Buckwheat Millet

The rapidly expanding demand for food has encouraged consumption of climate resistant, economical and nutritionally sufficient minor millets. Equally rich in minerals and nutrient bioavailability are pseudo cereals. Pseudo cereals is a name given to amaranth (Amaranthus sp.), and buckwheat (Fagopyrum esculentum). These cereals are different than millets in their morphology but maintain similar characteristics with respect to their high nutritional profile and ability to provide food security.

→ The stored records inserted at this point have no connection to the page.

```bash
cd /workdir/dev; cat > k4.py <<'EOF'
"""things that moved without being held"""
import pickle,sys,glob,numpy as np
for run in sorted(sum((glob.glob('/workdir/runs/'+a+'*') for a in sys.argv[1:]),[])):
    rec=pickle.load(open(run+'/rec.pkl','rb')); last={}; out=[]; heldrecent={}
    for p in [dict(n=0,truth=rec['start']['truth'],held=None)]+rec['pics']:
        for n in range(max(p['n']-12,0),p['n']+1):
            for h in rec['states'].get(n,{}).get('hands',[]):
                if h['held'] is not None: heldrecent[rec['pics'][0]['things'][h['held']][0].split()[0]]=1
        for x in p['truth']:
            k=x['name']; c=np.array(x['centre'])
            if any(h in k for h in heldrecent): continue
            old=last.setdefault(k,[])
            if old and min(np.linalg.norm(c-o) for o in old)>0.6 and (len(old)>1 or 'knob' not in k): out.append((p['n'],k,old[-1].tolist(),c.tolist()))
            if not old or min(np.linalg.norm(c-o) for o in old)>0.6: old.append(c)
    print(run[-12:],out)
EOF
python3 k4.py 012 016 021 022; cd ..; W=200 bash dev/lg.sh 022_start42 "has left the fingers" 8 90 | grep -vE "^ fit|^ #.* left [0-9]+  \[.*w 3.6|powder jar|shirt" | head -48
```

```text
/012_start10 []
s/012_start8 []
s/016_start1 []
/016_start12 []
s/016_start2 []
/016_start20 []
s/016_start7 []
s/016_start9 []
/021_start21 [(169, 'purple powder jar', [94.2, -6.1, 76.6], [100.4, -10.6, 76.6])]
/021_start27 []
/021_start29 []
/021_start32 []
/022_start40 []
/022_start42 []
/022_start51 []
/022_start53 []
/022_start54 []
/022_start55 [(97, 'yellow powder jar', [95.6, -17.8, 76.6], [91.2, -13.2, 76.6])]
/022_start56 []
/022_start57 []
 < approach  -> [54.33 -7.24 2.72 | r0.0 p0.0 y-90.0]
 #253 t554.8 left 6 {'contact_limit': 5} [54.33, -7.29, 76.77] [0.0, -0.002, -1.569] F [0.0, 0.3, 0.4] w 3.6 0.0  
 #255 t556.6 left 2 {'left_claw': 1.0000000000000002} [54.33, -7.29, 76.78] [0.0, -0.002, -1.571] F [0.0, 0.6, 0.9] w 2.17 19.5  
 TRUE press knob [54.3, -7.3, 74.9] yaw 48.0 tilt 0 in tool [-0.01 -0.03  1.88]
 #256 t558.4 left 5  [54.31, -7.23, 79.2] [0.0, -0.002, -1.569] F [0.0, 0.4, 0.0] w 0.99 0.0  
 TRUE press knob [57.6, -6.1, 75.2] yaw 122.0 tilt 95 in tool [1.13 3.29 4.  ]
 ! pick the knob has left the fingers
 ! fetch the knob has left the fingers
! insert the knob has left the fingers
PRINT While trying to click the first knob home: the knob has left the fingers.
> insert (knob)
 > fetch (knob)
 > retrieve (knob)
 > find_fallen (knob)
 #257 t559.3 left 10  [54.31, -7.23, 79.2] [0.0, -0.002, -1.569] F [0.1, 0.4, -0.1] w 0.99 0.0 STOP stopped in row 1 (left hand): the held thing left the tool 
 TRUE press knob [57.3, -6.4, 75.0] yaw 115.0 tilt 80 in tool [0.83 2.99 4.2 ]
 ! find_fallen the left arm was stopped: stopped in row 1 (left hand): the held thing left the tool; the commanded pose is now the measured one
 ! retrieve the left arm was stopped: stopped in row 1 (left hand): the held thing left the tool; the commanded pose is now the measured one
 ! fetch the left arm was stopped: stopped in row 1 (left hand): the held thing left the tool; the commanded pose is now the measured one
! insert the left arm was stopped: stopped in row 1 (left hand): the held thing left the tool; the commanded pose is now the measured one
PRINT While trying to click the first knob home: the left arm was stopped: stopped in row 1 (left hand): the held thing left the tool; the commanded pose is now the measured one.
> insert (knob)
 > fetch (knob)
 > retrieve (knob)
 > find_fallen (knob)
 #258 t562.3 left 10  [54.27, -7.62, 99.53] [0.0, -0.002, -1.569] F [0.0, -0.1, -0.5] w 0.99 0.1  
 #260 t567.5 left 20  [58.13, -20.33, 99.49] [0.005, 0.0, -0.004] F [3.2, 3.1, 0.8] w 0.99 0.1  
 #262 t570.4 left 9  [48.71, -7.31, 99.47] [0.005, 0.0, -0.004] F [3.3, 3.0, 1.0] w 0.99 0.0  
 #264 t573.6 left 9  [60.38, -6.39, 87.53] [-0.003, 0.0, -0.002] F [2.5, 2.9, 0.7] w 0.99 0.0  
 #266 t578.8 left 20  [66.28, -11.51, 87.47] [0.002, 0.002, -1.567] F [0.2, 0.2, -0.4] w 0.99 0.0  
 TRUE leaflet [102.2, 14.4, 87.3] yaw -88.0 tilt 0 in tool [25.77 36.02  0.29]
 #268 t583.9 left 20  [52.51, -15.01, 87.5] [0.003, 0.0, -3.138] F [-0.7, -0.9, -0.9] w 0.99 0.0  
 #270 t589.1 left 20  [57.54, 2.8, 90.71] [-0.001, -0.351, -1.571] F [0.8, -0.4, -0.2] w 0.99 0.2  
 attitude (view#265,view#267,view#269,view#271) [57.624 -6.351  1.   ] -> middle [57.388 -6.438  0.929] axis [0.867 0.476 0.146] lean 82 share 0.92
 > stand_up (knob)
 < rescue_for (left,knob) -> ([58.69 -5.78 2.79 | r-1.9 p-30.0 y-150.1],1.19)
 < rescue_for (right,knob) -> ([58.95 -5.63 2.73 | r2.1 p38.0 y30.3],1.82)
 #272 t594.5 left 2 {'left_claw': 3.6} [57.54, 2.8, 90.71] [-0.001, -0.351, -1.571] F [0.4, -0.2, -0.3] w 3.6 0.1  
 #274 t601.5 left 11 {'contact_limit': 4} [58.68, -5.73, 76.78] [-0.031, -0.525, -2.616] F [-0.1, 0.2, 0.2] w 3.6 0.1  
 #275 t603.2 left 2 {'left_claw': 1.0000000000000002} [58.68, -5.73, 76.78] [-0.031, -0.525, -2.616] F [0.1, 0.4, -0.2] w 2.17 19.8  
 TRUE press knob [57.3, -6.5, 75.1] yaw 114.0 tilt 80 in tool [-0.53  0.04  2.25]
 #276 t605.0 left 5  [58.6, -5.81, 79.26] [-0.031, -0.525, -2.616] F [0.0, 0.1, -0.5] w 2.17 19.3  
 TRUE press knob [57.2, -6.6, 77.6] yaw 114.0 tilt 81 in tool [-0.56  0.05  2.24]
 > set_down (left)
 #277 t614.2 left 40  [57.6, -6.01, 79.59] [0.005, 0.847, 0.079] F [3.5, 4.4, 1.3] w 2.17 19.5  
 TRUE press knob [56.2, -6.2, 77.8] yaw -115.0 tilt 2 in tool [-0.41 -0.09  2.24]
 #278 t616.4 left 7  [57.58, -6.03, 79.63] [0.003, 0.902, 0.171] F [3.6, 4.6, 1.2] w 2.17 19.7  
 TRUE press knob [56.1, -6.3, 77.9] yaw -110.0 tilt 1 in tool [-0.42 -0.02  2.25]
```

Buckwheat is a pseudo cereal mainly produced in high altitude terrains due to its superior climate resistance. It is one of the most popular pseudo millets in India and is often used during the fasting period of the Navratri’s in India It is a crop suitable for cultivation in marginal lands and yields harvests in a short time. Commonly cultivated in the Himalayan region, it supports the livelihood of the hilly population.

Locally referred to as “Kuttu” and scientifically known as Fagopyrum esculentum Moench (Buckwheat) is a native of Central Asia and cultivated in China and other Eastern countries. Buckwheat presents immense nutraceutical benefits ranging from carrying nutritionally balanced amino acid composition of protein and its high levels of antioxidant content. Its recent popularity emerges from its gluten free nature and high fiber content.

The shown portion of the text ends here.